Князь Андрей Волконский. Партитура жизни | страница 20



Эмиграция была во всем мире, даже в Индонезии были русские эмигранты. Во Франции их было много – от полумиллиона до восьмисот тысяч. Были очень гостеприимные страны – Чехословакия, Югославия. В Латинской Америке много из второй эмиграции – люди, которые пошли за немцами. Они не обязательно были полицаями. Скажем, работала девушка в столовой в Ростове-на-Дону. Столовую немецкая армия реквизировала для офицеров вермахта. Что должна была делать эта девушка? Жить-то надо, и она продолжала работать в этой столовой. Потом она поняла, что если останется, то ей не поздоровится, и ушла с немцами. Таких случаев очень много. Люди боялись, что их расстреляют или посадят.

Эмигранты живут на Западе годами и до сих пор создают для себя гетто. Общаются только между собой и продолжают сидеть на кухне.

Когда ваши родители решили возвращаться, думали ли они, что им вернут их прошлые привилегии, или знали, что едут в совсем другую страну?

Они знали, что едут в Советский Союз, а не в Россию. Понимали. Отца это даже привлекало. У него были прогрессивные взгляды – то, что тогда считалось прогрессивными взглядами, – и какие-то идеи. У отца было больше идеологических мотивов, чем у матушки, у которой просто была ностальгия: она не могла жить здесь, ей все было противно.

Ваши родители надеялись, что быстро найдут работу? Им что-то обещали?

Им все обещали. Говорили: «Такие люди, как вы, нам очень нужны. Вы сможете жить где захотите». У моего отца там оставалась двоюродная сестра, они переписывались, но она боялась в письмах что-то говорить. Были всякие хитрости. Например, кто-то написал своим заграничным родственникам, которые собирались вернуться: «Мы вас ждем с нетерпением после свадьбы Машеньки». А Маше тогда было только три месяца. Таким образом намекали на ситуацию, и люди понимали, что ехать никуда нельзя. Но моя тетя Лизетт никак не давала нам понять – видимо, боялась или не догадывалась.

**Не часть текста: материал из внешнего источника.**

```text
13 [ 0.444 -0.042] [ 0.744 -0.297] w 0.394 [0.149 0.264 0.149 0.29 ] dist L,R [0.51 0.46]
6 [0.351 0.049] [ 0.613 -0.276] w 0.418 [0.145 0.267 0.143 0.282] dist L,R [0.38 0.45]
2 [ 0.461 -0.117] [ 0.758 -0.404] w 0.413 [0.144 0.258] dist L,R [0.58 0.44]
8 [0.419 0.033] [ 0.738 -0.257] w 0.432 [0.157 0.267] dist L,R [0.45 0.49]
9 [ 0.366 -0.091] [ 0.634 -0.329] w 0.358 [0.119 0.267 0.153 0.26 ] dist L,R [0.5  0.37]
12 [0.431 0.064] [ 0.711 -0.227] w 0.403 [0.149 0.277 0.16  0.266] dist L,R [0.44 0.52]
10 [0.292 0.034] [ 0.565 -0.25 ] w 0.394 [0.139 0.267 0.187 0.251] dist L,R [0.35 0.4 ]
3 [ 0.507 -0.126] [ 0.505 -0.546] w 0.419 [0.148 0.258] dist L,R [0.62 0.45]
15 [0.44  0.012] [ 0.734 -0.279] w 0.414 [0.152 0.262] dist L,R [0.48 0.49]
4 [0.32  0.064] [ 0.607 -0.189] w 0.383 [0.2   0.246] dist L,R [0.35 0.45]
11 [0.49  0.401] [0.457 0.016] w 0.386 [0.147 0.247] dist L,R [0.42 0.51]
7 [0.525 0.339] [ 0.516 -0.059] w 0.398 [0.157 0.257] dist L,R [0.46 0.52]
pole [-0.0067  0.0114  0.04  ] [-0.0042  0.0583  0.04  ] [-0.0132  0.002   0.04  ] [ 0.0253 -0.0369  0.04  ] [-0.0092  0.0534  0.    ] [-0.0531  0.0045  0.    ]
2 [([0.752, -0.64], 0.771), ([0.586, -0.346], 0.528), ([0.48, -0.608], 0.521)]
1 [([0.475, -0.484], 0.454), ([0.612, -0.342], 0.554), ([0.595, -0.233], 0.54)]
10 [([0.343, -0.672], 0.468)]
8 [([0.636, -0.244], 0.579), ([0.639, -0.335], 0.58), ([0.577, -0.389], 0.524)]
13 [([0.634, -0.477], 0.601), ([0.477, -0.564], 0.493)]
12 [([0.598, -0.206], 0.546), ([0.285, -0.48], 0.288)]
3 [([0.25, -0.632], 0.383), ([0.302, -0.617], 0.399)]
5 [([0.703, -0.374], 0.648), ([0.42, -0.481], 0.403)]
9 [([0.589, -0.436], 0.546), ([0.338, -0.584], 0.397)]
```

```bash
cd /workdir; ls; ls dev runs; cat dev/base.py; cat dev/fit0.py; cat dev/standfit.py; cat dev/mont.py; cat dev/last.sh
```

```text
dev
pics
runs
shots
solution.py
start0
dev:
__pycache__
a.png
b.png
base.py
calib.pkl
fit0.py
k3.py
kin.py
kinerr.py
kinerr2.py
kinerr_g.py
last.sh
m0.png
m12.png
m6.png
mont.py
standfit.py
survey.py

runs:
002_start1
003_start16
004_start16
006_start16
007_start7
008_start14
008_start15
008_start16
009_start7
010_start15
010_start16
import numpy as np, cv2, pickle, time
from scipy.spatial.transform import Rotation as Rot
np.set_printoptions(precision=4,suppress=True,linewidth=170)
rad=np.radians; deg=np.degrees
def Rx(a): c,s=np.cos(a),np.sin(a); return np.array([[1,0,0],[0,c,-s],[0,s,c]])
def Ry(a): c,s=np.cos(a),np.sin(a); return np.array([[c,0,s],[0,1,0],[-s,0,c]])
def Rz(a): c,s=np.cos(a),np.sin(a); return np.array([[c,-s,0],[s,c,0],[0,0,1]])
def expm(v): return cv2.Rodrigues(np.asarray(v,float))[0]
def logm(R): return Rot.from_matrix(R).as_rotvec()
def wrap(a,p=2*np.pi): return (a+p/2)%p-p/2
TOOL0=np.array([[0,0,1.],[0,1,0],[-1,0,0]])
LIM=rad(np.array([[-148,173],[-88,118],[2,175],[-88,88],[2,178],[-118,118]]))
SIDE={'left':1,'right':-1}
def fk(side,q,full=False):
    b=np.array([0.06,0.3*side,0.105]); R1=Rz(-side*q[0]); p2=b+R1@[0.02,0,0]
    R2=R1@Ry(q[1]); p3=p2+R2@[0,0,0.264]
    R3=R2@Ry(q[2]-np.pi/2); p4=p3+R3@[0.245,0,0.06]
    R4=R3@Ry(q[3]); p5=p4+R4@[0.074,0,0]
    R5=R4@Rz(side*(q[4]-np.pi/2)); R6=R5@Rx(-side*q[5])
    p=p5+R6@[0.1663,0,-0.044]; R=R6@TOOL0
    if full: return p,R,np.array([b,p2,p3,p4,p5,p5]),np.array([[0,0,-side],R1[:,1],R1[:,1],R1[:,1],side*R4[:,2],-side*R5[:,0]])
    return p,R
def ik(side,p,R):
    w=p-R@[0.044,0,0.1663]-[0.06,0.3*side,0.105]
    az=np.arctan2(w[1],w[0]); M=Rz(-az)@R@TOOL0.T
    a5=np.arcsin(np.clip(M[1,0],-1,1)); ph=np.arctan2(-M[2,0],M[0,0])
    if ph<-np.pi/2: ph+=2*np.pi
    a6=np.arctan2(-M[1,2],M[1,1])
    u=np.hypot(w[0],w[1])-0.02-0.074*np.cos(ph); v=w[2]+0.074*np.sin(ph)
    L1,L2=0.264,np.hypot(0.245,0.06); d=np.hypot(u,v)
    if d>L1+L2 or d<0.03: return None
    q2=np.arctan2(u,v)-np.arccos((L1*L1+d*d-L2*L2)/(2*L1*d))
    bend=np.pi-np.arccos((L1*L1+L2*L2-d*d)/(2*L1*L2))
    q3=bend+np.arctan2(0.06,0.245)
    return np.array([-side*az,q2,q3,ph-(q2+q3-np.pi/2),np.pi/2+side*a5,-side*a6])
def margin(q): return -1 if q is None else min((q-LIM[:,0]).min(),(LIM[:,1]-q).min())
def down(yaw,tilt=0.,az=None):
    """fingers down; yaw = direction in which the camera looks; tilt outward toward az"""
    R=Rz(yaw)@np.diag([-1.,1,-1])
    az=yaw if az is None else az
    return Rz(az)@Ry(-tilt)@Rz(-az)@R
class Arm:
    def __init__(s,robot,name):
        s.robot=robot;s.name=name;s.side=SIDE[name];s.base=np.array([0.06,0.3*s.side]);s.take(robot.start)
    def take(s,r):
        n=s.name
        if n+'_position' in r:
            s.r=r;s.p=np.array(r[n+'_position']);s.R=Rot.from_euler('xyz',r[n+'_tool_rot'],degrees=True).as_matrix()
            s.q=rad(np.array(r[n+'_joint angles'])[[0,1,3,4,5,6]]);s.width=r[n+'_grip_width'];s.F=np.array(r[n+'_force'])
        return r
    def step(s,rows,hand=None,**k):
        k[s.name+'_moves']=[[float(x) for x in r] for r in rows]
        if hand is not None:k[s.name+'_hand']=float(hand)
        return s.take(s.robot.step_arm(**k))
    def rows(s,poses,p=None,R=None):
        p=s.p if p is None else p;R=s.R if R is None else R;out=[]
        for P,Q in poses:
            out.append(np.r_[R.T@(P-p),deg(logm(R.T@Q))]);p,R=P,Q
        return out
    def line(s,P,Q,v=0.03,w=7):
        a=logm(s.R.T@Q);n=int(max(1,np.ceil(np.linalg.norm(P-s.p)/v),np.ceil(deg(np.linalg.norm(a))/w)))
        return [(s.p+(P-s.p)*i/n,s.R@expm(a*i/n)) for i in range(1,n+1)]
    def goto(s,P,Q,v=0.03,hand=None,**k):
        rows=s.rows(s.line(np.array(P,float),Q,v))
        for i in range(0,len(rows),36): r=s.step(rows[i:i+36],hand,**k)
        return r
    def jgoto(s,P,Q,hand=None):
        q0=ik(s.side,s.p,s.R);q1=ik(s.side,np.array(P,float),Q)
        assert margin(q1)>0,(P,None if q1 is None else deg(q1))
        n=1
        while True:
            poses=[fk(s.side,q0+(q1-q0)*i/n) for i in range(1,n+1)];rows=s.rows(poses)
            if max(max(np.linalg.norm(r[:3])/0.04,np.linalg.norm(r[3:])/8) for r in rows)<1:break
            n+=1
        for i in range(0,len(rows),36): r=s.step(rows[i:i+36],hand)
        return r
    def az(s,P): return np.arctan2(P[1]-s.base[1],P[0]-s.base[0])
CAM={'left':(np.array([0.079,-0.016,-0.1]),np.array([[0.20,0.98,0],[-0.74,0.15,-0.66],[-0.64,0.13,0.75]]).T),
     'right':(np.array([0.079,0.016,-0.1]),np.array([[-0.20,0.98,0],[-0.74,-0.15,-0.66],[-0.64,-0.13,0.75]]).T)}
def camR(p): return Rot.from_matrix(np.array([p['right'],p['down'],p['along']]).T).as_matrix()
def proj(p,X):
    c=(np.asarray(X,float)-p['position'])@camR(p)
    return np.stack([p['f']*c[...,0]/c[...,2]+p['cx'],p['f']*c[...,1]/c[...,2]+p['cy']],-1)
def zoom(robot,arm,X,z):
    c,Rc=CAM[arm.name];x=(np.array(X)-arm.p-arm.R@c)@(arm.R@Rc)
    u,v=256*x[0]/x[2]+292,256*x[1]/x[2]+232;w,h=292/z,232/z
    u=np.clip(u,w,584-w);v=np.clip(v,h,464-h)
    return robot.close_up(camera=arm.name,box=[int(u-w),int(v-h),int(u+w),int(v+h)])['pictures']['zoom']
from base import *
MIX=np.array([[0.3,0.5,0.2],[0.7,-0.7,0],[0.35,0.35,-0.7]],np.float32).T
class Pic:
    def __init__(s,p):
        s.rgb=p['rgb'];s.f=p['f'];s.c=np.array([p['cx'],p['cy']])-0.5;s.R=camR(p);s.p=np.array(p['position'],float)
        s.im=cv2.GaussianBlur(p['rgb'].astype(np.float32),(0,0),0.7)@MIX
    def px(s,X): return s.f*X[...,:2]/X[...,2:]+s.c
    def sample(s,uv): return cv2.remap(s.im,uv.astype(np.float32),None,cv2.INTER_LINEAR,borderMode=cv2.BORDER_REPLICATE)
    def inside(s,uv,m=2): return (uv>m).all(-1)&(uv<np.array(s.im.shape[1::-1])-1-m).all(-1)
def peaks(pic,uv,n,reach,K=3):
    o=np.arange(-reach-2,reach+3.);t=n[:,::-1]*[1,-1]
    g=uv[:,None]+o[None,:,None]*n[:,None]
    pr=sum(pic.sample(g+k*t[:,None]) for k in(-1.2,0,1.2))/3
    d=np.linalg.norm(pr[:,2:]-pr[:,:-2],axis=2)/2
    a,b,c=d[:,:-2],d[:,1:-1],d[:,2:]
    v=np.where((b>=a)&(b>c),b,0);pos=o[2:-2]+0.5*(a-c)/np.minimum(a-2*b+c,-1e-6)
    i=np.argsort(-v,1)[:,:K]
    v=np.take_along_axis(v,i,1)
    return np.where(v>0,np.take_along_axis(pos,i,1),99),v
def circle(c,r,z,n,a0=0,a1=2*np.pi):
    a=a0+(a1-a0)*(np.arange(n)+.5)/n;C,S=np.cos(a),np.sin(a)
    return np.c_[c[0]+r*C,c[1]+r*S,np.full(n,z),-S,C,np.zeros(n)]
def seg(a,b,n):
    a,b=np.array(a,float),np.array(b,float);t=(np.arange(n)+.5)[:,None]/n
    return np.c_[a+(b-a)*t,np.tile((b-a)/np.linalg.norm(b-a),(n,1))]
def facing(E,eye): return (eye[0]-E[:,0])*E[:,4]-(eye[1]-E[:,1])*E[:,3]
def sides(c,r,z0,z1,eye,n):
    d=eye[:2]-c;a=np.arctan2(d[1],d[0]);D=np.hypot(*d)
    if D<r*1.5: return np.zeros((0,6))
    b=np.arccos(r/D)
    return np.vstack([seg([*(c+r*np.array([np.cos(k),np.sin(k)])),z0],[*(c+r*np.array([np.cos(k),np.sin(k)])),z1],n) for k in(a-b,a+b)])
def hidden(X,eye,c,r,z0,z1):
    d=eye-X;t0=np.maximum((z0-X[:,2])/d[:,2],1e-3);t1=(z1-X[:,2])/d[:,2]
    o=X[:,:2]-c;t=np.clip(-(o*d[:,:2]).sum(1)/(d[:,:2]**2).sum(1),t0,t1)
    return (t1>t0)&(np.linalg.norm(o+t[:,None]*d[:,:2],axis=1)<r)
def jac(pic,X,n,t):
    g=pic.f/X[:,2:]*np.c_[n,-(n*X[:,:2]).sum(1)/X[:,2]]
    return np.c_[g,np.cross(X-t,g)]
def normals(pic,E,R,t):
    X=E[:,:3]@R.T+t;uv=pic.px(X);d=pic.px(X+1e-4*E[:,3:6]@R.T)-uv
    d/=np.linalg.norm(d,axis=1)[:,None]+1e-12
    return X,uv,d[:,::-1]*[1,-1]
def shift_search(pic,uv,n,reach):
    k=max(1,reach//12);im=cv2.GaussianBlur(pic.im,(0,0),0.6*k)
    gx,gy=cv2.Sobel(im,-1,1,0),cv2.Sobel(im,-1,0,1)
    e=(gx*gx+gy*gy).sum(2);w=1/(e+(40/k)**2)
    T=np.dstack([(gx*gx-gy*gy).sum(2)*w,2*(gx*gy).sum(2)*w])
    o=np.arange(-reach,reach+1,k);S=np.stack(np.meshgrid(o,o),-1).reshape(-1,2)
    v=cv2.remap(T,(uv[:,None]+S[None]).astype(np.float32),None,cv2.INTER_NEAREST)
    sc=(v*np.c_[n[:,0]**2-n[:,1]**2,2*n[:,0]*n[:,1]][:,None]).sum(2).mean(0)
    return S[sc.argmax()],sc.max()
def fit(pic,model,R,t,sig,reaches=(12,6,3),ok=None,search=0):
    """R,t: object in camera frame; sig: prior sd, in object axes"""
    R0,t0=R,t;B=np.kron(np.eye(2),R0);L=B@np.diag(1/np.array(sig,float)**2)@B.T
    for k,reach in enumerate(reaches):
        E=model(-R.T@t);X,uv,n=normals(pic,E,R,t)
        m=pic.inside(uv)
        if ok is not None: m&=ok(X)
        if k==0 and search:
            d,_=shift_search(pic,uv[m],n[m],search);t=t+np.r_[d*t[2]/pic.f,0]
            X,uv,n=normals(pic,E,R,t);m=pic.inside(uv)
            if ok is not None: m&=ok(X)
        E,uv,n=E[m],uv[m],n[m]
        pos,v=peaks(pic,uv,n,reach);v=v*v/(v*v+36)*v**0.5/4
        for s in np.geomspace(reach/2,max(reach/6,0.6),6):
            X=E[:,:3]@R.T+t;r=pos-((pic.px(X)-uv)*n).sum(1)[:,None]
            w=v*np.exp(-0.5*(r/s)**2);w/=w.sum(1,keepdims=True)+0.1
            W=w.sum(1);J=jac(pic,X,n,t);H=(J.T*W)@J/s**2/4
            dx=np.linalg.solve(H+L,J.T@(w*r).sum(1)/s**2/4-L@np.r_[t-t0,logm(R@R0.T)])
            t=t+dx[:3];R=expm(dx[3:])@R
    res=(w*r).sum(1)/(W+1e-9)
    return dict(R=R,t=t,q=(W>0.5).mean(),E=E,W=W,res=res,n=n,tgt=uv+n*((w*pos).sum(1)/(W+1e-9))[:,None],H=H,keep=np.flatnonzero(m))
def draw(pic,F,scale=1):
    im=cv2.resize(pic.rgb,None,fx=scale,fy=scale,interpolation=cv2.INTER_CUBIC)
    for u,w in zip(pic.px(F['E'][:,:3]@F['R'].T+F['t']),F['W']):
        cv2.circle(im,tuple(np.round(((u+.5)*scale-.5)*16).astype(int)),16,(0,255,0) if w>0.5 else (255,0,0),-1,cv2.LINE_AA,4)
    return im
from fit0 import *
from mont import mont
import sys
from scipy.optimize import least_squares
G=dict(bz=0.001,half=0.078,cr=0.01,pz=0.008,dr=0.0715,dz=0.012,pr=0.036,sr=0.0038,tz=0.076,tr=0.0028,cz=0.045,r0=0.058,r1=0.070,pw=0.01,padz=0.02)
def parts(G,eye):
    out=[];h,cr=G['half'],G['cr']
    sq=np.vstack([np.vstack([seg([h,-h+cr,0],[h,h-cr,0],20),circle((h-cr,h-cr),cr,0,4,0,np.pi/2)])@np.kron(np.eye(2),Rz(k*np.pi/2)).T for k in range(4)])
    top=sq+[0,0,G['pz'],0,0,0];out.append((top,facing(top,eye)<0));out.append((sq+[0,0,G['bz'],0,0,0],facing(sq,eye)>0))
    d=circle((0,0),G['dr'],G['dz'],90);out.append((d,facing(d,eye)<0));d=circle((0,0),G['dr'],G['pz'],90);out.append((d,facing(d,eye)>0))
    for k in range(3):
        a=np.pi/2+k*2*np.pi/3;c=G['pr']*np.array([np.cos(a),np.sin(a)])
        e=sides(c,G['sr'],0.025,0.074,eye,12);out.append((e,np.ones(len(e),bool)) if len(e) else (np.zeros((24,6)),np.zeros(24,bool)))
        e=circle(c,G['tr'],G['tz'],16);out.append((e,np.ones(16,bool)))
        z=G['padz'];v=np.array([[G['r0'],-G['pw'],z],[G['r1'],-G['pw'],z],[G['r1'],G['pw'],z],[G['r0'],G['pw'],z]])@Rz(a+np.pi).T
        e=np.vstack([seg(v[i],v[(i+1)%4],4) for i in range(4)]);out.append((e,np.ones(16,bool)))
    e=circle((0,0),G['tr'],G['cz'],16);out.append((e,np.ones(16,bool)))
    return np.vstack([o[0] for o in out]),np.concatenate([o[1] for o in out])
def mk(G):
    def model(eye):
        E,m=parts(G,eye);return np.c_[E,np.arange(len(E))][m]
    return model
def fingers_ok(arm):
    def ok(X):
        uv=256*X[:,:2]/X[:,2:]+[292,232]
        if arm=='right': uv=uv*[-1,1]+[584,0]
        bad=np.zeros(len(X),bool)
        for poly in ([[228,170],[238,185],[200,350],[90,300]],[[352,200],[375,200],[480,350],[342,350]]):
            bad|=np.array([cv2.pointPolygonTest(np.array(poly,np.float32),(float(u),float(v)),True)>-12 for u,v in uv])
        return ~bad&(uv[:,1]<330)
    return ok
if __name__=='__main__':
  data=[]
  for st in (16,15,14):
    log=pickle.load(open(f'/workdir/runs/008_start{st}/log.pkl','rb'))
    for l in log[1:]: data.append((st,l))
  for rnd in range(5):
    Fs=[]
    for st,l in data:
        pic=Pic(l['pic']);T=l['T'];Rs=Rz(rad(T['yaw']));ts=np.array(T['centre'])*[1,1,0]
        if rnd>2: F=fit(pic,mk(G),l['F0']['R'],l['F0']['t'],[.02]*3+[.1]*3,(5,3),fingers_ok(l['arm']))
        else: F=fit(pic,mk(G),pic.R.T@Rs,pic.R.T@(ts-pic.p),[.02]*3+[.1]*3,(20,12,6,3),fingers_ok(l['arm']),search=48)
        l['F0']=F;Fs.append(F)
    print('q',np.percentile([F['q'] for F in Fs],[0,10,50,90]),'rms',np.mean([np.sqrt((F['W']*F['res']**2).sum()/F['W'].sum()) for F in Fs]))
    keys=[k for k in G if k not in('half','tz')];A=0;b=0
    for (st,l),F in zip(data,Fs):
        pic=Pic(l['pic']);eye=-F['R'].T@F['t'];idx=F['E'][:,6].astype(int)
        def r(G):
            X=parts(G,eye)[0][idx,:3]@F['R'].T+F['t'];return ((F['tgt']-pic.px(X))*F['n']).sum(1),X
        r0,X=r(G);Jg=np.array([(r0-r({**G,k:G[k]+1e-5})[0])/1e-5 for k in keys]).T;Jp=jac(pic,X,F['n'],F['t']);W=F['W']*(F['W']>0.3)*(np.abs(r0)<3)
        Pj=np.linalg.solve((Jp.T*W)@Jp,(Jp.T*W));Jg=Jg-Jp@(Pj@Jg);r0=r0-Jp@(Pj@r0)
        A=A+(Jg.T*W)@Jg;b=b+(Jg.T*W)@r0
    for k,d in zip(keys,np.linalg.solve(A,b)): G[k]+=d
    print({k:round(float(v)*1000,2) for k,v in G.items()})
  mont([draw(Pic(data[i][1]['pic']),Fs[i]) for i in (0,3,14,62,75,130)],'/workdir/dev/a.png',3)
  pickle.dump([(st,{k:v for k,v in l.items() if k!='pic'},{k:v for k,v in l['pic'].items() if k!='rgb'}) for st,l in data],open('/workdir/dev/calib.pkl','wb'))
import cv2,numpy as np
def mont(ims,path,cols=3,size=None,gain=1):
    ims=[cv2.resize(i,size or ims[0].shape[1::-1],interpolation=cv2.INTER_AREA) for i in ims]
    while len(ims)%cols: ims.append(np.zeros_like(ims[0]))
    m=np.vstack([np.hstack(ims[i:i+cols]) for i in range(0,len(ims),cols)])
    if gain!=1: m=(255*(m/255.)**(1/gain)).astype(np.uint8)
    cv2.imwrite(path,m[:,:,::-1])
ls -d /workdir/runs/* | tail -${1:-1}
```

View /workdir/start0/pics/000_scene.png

Бывали и другие случаи. Люди уезжали группами, по группе раз в несколько месяцев. Уезжающие договаривались с остающимися о коде: скажем, о какой-то невинной фразе, которая должна была что-то означать. Так люди иногда узнавали правду. Но до моих родителей такие сведения не дошли. Мы уезжали одними из первых, после нас еще многие уезжали. В любом случае, мои родители были настолько восторженно настроены, что им бы и в голову не пришло кого-то просить делиться впечатлениями. Когда им намекали на трудности, они говорили: «Это все неправда».